Register now! Tmux: turbo-charge your interactive work on the cluster
Date: Friday, January 26
Time: 9 am–12 noon
Location: Online
Facilitator: Chris Want
(This session will only be offered if there is sufficient enrolllment.) Have you experienced issues with unstable SSH connections that prevent you from being productive on your favorite cluster? Do you sometimes wish you had an extra terminal open so that you could run additional programs while waiting for tasks to complete? tmux is a terminal multiplexer (installed on the clusters), and it can provide solutions to both connectivity and productivity sore points. It keeps your work session alive (even under the worst network conditions) while also providing you with the power to turn your terminal into a tiled window interface. This session will walk through some of the best features that will help you get work done on the cluster.
Register now! Introduction to Python
Date:
Tuesday, January 23
Thursday, January 25
Tuesday, January 30
Thursday, February 01
Time: 9 am–12 noon
Location: Online
Facilitator: Chris Want
This is a 12-hour introductory online workshop (3 hours a day over 4 days) on using the Python programming language, with a particular focus on data analysis using the Pandas library and plotting. No previous programming experience assumed (this course starts with the absolute basics).
Either Python/Jupyter must be installed on your own computer, or a cloud based Jupyter environment can be used. If you do not have a version of Python and are not sure where to start, then consider following the instructions for your operating system here:
https://ualberta-rcg.github.io/python-intro/setup/
Participants will need a computer that has a strong internet connection to handle video streaming.
Register now! OpenRefine
Date: Monday, February 5
Time: 9 am–12 noon
Location: Online
Facilitator: John Simpson
This session will introduce participants to OpenRefine, a powerful free and open source tool to work with large datasets. We will quickly work through how to use OpenRefine to effectively clean and format tabular data and automatically track any changes. This session is suitable for beginners with no prior knowledge of OpenRefine.

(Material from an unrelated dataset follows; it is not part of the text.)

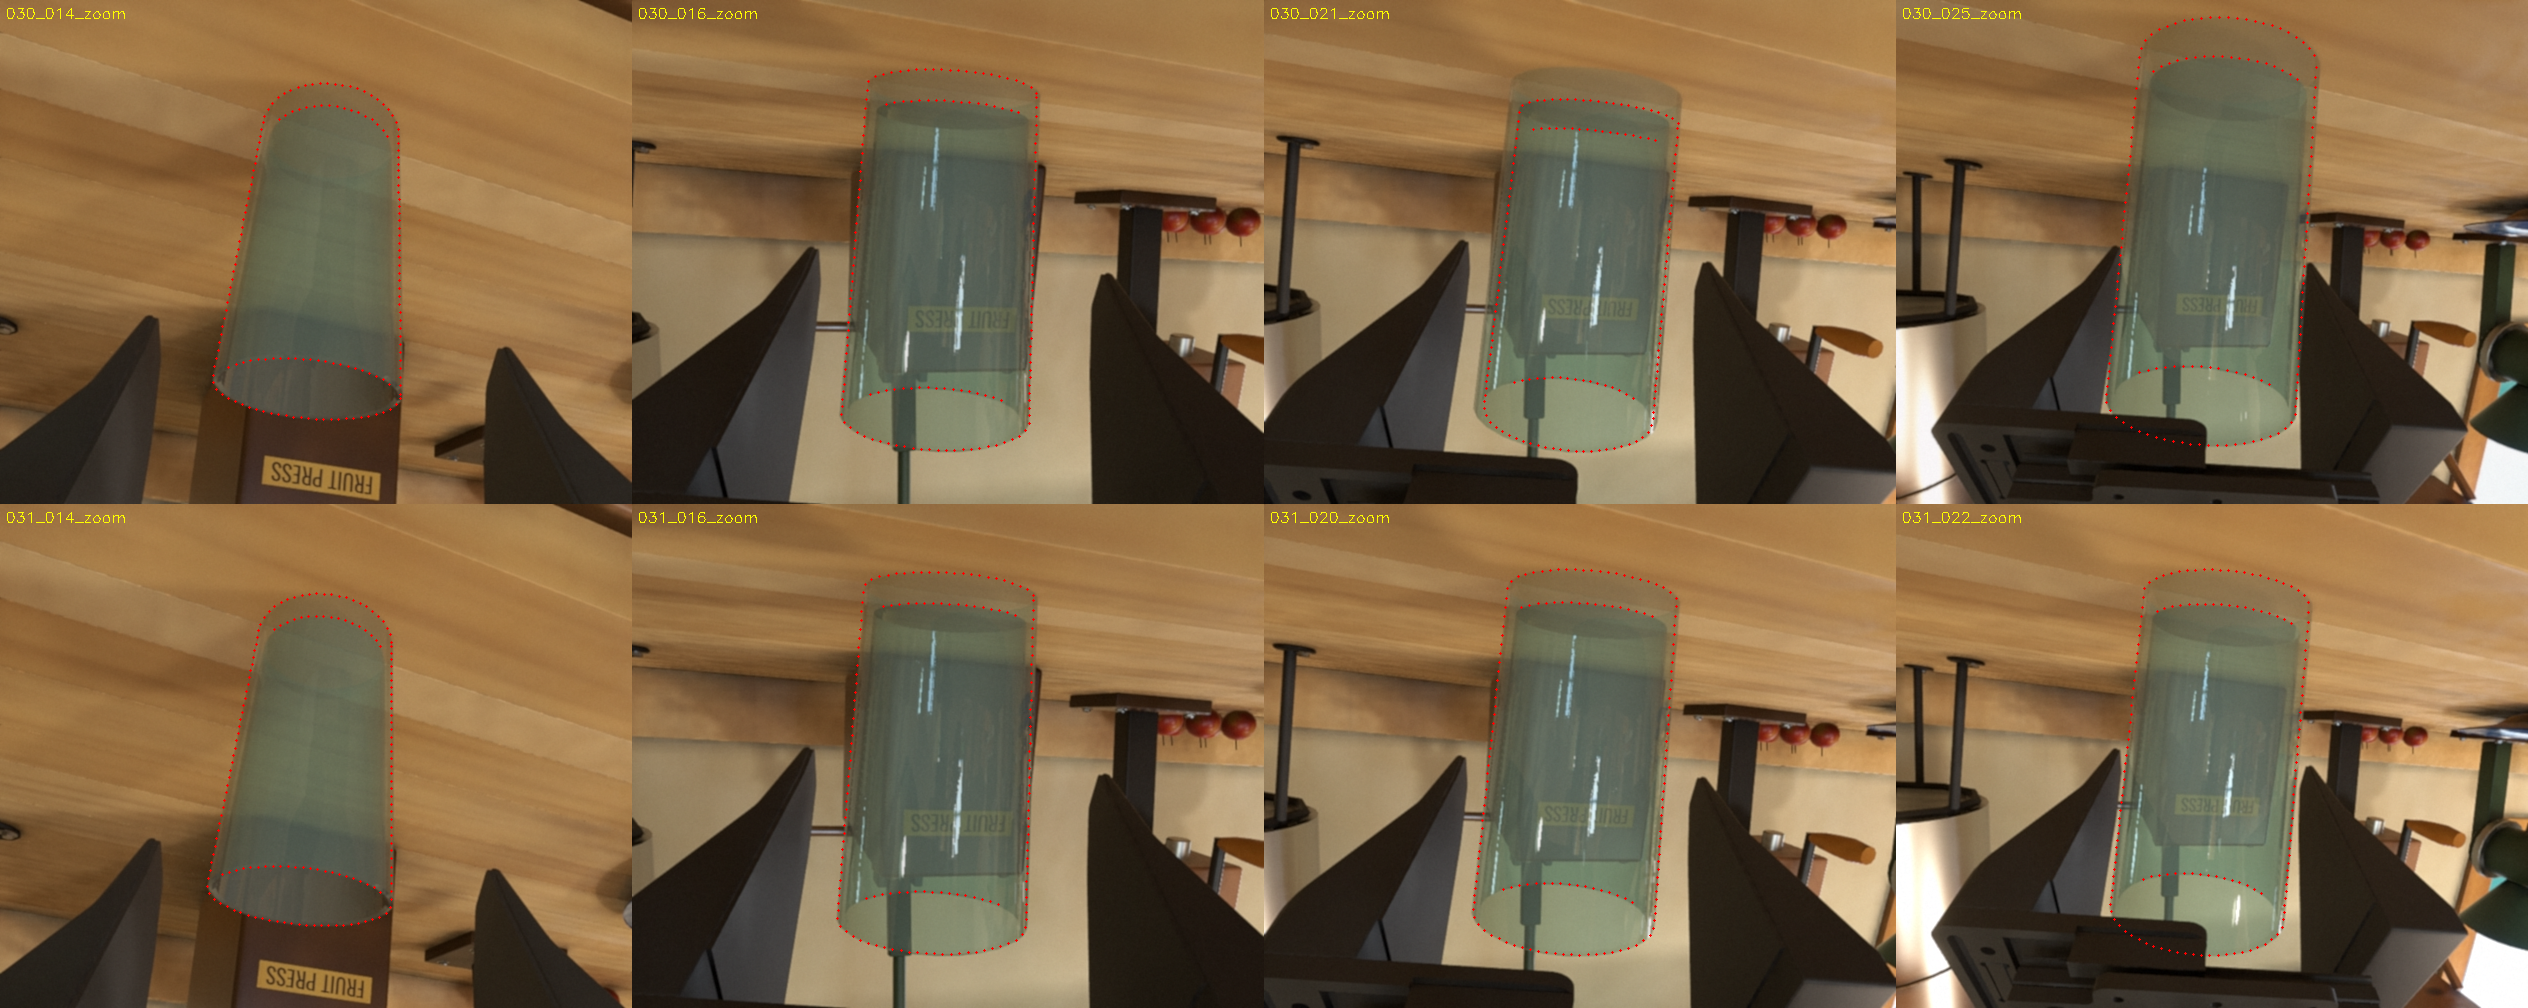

Register now! Intermediate Python: Python on the Cluster
Date:
Tuesday, February 6
Thursday, February 8
Time: 9 am–12 noon
Location: Online
Facilitator: Chris Want
This hands-on workshop (two sessions, both three hours) will give students an insight into running Python code on high performance computing clusters. Includes setting up jobs for batch submission, loading dependant Python packages, and interactive use on the cluster. Students should have some experience with the shell (e.g., HPC Shell Basics workshop), experience submitting jobs (e.g., HPC Essentials workshop), and at least one introductory Python course.